Uno de esos profesores era Josep Maria Pi y Sunyer, que aprobaba a todo el mundo “a pesar de las órdenes de la junta de la facultad para que se suspendiera más porque había demasiados abogados en Barcelona”. Tras el “Ya les suspenderá la vida” con el que se defendía, había un secreto: Pi i Sunyer estaba en la comitiva municipal que abrió la puertas del Ayuntamiento tras los Fets d’Octubre de 1934 a un pelotón del Ejército. El sargento, que llevaba una granada en la mano, al ver a Pi i Sunyer le dijo: “A usted le conozco. Me examinó de Derecho Administrativo”. Y Pi i Sunyer, según Raguer, con un hilito de voz, le preguntó: “¿Y qué le di?” “Notable”. Desde entonces, confesaba Pi i Sunyer, “cuando encuentro a un alumno que no sabe nada y estoy tentando de suspenderle, me acuerdo del sargento de la bomba y le apruebo”.
Así iba desgranando recuerdos, ante la hilaridad académica de unos asistentes donde había el subprior Recasens y el padre Solano como representación de la Abadía de Montserrat, en la que ingresó en 1954 Raguer (y de la que se distanció temporalmente en 2001 durante unos años). Afloraban en los recuerdos profesores que suspendían a alumnos que se presentaban con corbata, pero con una moderna americana sin solapas (“si usted viene así, a mí me tocaría venir en pijama”, le soltó a uno el catedrático de Derecho Procesal Miguel Fenech); o el del profesor de Economía Política Lluc Beltran, que finalmente le aprobó la única asignatura que arrastraba para acabar la carrera un tal Adolfo Marsillach tras la promesa de éste de que no ejercería nunca de abogado porque lo quería era dedicarse al teatro.
A pesar de mis 88 años, aun espero ver una Universidad de Barcelona alma mater de la república catalana independiente
Podía haber sido Raguer ayudante de ese profesor Beltran, “pero acabé decidiéndome por ser ayudante de La Moreneta”, bromeó quien sólo sacaba matrículas de honor en Religión y que tenía en la facultad como alma gemela a Josep Farré Moran, al que un día vio que portaba las flechas de Falange en la solapa, “pero le dije: ‘Qué le vamos a hacer, ya somos amigos’. Farré, que acabaría en la administración franquista en Madrid, intentó que Raguer pasara como informante de Falange cuando fue detenido con el manifiesto de 1951, pero no podía prosperar porque la nota era de su puño y letra.
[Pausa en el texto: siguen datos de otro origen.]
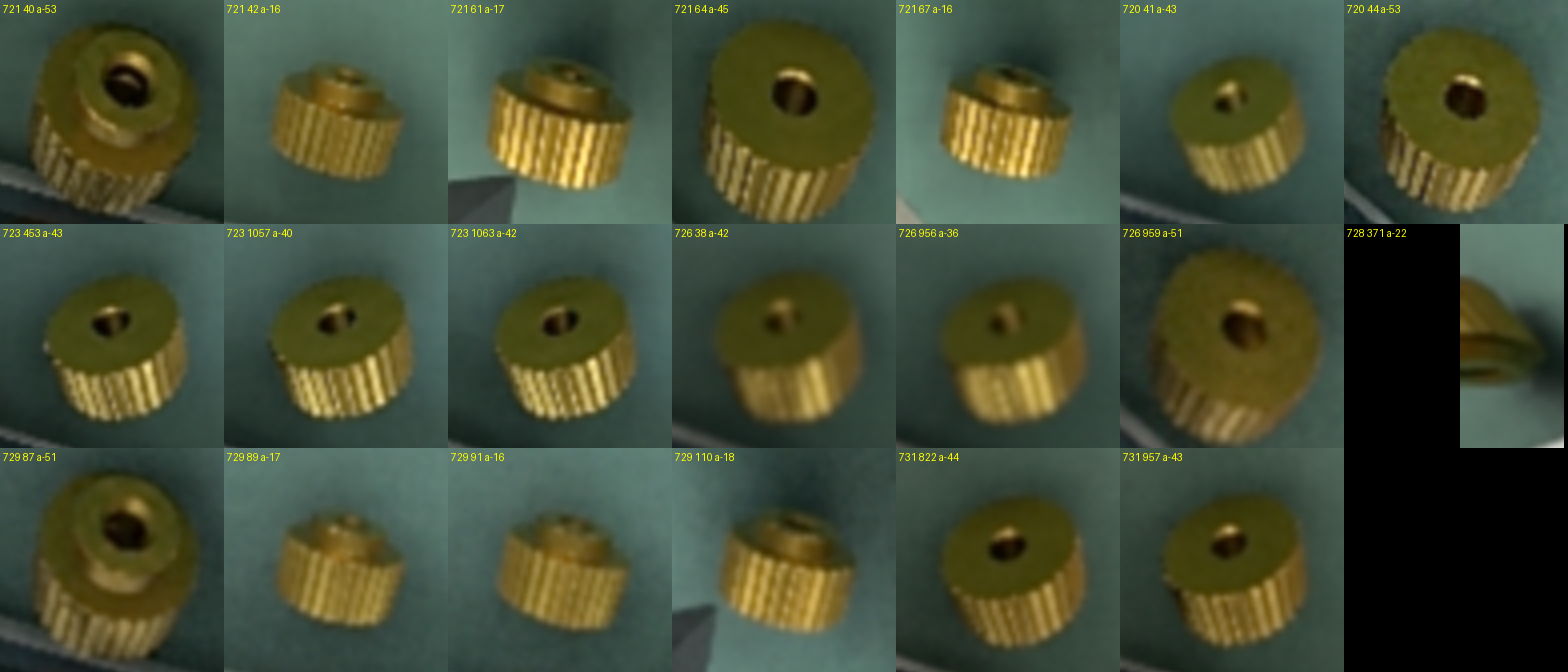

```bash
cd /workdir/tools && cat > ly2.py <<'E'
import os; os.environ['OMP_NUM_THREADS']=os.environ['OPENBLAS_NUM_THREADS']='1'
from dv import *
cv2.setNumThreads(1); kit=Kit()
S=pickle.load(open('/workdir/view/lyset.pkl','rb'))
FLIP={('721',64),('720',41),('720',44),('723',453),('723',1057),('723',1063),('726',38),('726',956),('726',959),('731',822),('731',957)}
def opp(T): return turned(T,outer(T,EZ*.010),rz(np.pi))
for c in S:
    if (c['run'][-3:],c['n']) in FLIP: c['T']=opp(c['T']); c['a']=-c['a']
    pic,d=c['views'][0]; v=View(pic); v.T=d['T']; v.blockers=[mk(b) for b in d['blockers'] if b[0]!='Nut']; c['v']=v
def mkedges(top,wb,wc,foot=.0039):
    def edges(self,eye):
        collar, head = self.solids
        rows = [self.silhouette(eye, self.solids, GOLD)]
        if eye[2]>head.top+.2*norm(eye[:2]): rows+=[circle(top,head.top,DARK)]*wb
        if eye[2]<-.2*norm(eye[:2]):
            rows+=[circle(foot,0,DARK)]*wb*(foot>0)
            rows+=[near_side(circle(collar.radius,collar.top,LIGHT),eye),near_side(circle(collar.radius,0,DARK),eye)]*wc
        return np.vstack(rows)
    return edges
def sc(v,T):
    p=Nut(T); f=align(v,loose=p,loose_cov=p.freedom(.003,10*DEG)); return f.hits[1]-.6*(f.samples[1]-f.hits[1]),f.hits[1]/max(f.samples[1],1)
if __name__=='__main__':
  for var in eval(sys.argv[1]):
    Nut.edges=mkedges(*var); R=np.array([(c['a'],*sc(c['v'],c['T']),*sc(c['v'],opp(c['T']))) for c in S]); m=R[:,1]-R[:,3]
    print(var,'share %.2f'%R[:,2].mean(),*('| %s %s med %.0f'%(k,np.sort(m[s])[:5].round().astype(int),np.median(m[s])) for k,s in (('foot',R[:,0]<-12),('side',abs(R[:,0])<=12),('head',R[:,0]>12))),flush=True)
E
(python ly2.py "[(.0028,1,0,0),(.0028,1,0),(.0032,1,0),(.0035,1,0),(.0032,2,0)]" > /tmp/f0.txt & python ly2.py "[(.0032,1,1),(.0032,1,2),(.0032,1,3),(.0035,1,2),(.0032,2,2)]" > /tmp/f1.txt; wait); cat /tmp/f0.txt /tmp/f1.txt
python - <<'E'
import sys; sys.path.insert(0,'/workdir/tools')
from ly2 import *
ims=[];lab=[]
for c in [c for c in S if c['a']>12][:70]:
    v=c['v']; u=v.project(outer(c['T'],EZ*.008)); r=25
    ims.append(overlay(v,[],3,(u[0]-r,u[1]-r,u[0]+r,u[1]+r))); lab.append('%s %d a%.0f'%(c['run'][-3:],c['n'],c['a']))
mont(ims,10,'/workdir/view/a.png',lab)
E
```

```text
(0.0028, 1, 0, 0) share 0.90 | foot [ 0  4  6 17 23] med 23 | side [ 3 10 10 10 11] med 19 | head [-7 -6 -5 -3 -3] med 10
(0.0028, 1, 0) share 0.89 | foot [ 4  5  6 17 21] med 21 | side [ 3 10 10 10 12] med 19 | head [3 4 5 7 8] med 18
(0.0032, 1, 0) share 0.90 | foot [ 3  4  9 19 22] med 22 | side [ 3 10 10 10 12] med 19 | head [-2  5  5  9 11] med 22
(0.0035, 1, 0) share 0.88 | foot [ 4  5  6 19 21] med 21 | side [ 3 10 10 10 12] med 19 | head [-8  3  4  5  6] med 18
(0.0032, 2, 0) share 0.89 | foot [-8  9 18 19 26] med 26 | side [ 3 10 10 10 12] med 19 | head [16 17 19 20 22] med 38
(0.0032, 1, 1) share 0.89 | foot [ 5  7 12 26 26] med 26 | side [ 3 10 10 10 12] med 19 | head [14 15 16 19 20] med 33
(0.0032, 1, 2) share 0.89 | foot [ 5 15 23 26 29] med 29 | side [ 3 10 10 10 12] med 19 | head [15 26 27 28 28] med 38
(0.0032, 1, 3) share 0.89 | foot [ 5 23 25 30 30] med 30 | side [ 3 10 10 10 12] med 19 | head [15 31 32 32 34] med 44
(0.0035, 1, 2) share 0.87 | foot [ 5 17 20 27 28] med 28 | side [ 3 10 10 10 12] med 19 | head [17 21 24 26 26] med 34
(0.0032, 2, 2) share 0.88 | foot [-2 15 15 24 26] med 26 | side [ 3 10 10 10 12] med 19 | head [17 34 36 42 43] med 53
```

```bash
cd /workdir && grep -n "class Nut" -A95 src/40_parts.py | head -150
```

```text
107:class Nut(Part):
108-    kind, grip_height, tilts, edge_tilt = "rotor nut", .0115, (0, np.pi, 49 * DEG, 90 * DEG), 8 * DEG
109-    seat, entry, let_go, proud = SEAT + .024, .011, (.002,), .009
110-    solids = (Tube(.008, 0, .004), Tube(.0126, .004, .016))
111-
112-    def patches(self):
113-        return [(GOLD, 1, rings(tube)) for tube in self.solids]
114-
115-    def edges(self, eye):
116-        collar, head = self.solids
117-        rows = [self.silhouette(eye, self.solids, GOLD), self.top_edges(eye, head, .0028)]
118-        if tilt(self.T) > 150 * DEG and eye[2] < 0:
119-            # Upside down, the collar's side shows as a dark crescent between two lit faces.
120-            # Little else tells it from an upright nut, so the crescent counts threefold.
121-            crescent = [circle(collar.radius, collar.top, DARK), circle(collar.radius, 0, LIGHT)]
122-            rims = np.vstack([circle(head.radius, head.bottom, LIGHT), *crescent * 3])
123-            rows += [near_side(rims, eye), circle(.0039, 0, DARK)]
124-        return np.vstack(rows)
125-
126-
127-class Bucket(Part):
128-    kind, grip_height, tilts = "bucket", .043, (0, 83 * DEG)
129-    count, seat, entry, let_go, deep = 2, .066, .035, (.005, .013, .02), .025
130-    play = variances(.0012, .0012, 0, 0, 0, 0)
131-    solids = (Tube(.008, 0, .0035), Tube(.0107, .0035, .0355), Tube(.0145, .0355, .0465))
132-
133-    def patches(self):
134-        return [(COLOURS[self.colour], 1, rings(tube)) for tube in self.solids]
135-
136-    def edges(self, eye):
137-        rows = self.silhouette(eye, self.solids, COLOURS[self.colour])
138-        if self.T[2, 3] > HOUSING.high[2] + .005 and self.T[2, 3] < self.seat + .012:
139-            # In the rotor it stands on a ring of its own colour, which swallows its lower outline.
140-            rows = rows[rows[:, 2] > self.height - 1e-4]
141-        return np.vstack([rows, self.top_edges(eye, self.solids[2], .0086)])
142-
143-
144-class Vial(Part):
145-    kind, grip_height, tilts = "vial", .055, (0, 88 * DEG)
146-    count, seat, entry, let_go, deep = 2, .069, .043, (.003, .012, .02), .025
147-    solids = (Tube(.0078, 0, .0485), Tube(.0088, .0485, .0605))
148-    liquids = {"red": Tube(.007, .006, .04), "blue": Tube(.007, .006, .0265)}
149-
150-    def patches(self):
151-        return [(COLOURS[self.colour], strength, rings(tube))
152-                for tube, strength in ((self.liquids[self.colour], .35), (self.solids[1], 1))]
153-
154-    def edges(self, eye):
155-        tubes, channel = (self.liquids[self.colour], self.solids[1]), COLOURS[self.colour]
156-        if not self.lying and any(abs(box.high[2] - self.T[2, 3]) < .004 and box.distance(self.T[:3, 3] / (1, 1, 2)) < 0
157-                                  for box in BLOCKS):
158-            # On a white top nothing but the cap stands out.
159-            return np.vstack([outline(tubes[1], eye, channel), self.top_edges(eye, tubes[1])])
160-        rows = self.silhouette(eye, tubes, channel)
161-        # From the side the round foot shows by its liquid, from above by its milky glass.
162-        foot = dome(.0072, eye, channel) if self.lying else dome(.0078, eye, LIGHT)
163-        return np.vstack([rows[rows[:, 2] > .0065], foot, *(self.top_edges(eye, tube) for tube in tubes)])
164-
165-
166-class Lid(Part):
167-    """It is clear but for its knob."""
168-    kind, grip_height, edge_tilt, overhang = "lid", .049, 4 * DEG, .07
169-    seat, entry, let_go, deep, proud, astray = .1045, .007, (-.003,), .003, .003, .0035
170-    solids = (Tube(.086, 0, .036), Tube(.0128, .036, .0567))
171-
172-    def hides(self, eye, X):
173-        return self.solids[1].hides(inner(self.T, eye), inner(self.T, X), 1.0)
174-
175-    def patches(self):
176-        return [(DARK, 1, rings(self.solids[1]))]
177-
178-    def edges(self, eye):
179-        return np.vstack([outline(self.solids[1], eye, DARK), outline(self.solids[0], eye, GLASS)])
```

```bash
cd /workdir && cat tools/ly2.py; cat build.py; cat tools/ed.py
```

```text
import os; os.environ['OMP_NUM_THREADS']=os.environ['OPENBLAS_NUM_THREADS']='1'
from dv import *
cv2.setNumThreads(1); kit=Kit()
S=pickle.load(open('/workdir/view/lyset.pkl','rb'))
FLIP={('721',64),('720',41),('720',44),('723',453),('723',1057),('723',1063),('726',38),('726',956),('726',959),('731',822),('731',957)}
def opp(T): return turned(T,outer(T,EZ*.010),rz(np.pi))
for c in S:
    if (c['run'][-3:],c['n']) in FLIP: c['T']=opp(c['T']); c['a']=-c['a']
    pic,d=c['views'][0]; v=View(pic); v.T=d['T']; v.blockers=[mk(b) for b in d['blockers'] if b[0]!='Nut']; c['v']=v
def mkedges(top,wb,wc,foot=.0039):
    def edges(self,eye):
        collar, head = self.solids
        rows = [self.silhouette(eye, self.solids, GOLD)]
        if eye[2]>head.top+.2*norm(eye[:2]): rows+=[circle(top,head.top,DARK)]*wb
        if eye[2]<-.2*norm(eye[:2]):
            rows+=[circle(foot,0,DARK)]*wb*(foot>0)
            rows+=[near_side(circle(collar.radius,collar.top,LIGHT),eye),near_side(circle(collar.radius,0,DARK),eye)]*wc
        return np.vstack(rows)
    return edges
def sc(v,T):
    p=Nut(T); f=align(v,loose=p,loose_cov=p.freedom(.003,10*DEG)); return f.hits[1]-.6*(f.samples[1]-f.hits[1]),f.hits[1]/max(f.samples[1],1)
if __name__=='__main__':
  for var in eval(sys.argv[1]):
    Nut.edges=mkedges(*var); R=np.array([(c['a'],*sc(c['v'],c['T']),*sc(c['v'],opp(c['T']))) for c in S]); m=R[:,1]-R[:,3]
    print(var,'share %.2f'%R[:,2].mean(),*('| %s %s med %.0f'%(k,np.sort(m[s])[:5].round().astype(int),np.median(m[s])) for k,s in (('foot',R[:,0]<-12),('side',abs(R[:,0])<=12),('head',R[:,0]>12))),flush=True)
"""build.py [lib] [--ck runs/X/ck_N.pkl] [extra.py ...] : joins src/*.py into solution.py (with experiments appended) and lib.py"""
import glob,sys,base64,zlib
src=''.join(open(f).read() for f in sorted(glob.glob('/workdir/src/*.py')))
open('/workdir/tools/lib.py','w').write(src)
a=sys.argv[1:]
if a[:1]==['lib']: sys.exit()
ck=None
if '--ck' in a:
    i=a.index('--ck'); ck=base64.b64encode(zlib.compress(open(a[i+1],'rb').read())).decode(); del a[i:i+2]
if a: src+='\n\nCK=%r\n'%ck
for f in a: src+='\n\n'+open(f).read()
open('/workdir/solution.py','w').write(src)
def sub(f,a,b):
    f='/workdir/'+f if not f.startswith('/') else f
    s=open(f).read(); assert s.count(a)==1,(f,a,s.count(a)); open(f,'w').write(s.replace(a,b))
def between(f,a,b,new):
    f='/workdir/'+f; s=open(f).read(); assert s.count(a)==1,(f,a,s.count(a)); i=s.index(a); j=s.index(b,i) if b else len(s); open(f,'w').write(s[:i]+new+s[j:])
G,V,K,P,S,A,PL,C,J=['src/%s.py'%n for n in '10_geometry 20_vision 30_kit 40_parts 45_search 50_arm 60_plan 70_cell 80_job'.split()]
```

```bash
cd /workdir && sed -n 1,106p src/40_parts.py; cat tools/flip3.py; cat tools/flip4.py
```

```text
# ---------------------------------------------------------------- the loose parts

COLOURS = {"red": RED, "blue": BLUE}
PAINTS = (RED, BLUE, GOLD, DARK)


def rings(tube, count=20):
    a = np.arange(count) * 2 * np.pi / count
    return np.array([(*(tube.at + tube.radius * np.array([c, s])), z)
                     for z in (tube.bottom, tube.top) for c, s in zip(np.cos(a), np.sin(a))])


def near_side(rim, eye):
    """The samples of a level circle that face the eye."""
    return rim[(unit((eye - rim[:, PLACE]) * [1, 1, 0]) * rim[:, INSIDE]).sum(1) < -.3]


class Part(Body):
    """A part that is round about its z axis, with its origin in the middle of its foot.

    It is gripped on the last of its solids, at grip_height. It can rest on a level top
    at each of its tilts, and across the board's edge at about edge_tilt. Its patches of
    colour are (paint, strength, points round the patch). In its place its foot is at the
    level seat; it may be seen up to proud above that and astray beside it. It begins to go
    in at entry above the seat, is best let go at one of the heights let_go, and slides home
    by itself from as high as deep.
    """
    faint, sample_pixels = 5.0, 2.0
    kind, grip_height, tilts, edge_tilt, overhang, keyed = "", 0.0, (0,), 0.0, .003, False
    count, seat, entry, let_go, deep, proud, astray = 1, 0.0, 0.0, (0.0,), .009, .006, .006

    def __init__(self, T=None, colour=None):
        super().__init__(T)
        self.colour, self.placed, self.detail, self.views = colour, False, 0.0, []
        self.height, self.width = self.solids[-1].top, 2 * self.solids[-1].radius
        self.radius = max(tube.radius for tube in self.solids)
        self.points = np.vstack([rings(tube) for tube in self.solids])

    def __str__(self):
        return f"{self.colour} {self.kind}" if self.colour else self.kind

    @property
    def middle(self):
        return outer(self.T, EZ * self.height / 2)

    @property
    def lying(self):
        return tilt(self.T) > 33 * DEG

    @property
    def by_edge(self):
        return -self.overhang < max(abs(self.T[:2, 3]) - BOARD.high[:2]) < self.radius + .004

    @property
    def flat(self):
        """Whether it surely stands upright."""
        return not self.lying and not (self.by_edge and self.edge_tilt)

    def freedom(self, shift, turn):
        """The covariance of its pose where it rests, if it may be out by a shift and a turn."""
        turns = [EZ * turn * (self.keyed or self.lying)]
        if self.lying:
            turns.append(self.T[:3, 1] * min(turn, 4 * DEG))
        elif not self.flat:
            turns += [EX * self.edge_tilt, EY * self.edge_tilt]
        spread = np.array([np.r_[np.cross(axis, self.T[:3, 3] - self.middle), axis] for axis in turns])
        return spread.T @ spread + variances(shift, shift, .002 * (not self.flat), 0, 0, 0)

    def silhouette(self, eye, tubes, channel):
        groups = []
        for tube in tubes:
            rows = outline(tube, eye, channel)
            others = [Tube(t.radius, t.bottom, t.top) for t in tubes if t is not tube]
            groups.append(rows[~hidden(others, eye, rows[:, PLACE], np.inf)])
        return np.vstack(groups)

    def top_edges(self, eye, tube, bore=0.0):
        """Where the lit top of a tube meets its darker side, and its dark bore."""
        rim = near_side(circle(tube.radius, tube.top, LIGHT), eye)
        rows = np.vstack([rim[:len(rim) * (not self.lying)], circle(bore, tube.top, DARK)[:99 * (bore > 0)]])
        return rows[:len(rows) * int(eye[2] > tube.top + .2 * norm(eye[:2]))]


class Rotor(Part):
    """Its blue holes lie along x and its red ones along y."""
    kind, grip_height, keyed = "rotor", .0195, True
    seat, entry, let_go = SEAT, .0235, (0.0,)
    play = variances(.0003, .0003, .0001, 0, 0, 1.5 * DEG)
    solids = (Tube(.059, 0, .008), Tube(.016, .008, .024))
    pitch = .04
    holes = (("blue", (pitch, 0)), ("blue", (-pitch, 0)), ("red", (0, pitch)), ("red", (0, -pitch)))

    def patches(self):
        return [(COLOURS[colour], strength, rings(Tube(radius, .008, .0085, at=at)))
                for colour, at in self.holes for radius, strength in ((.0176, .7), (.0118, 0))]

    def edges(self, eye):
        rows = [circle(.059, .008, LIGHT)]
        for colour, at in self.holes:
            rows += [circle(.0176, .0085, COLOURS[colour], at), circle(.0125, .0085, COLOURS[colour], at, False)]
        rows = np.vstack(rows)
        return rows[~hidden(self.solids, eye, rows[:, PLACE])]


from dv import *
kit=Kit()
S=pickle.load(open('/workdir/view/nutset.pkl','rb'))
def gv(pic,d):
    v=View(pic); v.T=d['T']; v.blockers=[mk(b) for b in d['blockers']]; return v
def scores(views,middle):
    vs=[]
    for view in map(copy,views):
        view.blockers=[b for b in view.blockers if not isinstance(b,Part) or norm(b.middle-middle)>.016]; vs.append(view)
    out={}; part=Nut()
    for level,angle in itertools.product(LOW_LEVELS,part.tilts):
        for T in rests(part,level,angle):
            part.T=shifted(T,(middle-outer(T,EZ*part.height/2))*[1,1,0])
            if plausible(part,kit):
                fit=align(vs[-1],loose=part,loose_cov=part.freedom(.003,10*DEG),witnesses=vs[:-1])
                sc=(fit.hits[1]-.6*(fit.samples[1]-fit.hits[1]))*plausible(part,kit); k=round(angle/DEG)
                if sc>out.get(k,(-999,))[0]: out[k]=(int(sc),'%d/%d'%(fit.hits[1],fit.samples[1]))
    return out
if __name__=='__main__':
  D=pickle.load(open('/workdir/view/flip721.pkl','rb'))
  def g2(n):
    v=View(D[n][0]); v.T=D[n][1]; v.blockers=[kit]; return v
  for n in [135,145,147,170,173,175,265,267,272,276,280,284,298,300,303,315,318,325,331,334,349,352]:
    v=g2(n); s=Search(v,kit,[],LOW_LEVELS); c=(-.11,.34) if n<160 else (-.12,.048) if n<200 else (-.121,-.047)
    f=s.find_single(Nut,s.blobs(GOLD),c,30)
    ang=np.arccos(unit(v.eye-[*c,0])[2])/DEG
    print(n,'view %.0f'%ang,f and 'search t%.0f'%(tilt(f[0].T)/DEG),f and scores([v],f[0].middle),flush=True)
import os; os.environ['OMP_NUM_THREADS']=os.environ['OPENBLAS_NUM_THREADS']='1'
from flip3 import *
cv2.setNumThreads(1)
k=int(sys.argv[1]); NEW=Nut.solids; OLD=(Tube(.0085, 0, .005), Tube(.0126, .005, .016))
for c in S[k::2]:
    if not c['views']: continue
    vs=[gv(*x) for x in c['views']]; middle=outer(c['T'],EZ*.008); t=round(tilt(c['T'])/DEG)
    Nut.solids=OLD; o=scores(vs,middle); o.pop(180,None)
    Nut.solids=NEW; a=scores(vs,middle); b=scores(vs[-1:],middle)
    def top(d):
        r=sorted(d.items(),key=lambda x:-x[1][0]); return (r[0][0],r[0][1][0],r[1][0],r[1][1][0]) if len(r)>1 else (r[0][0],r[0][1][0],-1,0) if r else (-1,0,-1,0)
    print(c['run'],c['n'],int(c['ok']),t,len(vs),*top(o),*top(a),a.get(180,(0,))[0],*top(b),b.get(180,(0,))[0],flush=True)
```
Era cuando no había lavabos para miccionar en el Seminario (“debían creerse de verdad que éramos ángeles y no teníamos necesidades”), pero sí en la universidad, donde alguien había pintado un quizá inoportuno “José Antonio, presente”. Porque eran tiempos, siguió tragicómico Raguer, “de una universidad politizada, sí, pero por la policía y los paramilitares del sindicato oficial de estudiantes del SEU”, con su jefe Pablo Porta dirigiendo las torturas, a las que fue sometido injustificadamente un hijo de Carrasco i Formiguera: “¿No tienen suficiente con haber fusilado a mi marido que torturan a mi hijo?” fue a quejarse la “menuda y valiente” viuda al rector, recuerda el monje historiador.
Dejó al final de mirar Raguer por el retrovisor y quiso encararlo al futuro: “No promete demasiado recorrido, pero a pesar de mis 88 años, aun espero ver, como propugnaba en esa octavilla clandestina de 1951, una Universidad de Barcelona alma mater de la república catalana independiente”, acabó. Pólvora entre incienso.